Remdesivir is one of the few therapies approved by the FDA for the treatment of COVID-19 in many high-risk and hospitalized patients. But like a precious prima donna, the drug is not easy to deal with.
Hamstrung by a short half-life, the antiviral drug quickly degrades in the bloodstream, so it must be administered in a cycle of repeated dosing delivered intravenously for up to 10 days, requiring costly hospitalization.
A Chapman University scientist is working to overcome that problem. Along with research partners at Georgia State University, Keykavous Parang, Pharm.D., Ph.D., a professor in Chapman’s School of Pharmacy, has found early success with a strategy that could boost remdesivir’s longevity, greatly simplifying the process and trimming the expense of treating SARS-CoV-2, the virus that causes COVID-19. The findings could even help advance the development of oral remdesivir, allowing at-home treatment for many patients.
The research, funded by grants from AJK Biopharmaceutical and the National Institutes of Health, was published in September in the European Journal of Medicinal Chemistry.
“We started this project because we know that COVID-19 is going to stay with us for several years, considering the challenges of mass production of vaccines for worldwide distribution, the need for boosters and that there is vaccine hesitancy among some populations,” Parang says.

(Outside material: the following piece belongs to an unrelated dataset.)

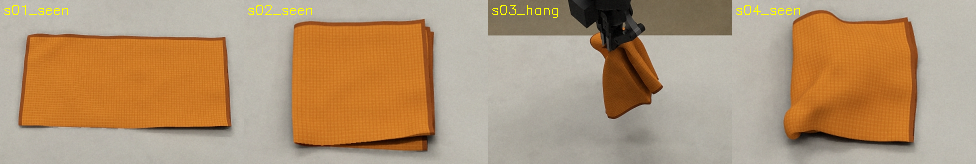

So the scientists went after the antiviral’s main challenge – its short half-life. Approximately one hour after infusion, remdesivir’s concentration drops by half, which is why a course of treatment typically takes several days.
Drawing on similar work with anti-HIV and anticancer drugs, the researchers paired remdesivir with fatty acids. Within this mixture – called a conjugate – remdesivir stabilized and gained endurance. In their lab experiments, 78% of the remdesivir conjugate had still not degraded four hours after contact with blood plasma.
In addition to sustaining the antiviral strength, the lipid properties of the fatty acids also helped as a kind of transport vehicle, so to speak, helping the conjugate cross cell membranes and go directly to its target, which could also improve patient outcomes, Parang says.
The scientists also tested the conjugate against Ebola virus and found that it improved remdesivir’s effectiveness against that virus as well. Thus, the remedesivir conjugate may have an application for the treatment of other viral infections.
Next steps for the team are animal and human studies.
Repurposing drugs has long been one of Parang’s research interests. His work includes an adaptation of anti-HIV drugs as antiinflammatory agents to treat macular degeneration, a major cause of blindness among seniors.
Such endeavors make good sense because approved drugs are well tested and come with data on activity, toxicity and formulation, trimming both the time and cost of repurposed formulations, he says. The battle against COVID-19 makes these tactics all the more valuable.
“We are in an emergency situation,” he says. “We really need better treatment options because people are still going to get infected and end up in the hospital.”